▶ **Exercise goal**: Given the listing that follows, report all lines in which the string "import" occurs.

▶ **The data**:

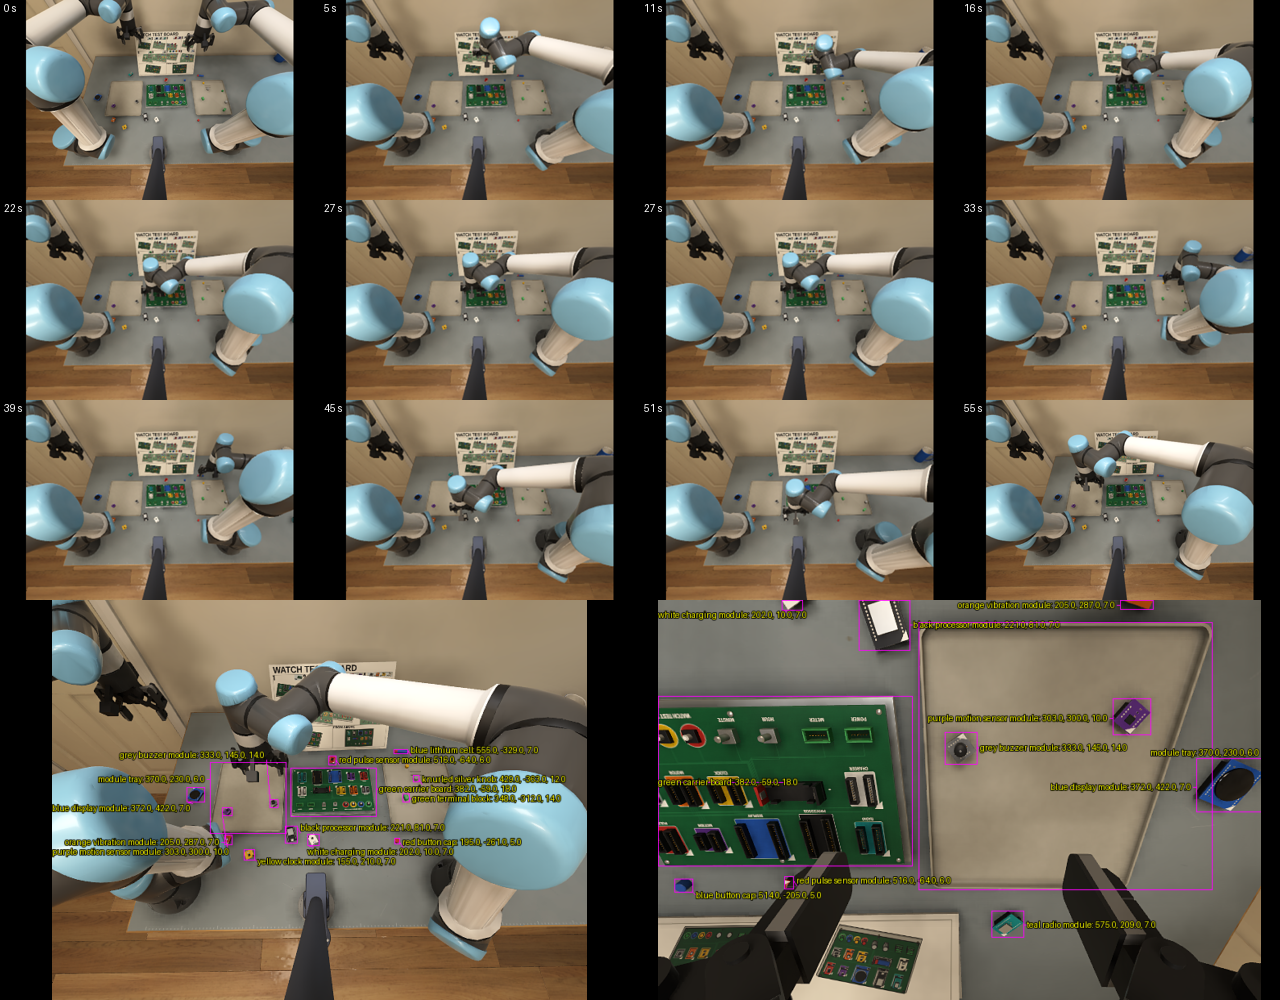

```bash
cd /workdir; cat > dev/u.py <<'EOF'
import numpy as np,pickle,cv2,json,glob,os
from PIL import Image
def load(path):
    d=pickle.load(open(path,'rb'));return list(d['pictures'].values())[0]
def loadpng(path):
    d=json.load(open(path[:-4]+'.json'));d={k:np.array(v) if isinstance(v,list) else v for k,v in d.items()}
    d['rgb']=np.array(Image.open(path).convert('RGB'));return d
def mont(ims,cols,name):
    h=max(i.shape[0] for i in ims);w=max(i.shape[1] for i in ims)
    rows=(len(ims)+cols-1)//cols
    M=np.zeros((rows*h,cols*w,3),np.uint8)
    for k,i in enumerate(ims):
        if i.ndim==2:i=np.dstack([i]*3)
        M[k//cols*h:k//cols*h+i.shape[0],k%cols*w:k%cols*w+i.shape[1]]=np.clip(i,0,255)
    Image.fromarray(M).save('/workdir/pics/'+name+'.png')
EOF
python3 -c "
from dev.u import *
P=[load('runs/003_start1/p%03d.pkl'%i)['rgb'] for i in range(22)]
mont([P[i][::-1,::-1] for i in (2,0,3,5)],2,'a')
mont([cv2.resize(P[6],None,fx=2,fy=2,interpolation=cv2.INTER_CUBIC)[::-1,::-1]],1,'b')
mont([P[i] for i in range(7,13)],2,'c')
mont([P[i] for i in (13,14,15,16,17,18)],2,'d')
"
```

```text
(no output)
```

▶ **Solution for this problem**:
import numpy as np,pickle,cv2,json,glob,os
from PIL import Image
from dev.u import *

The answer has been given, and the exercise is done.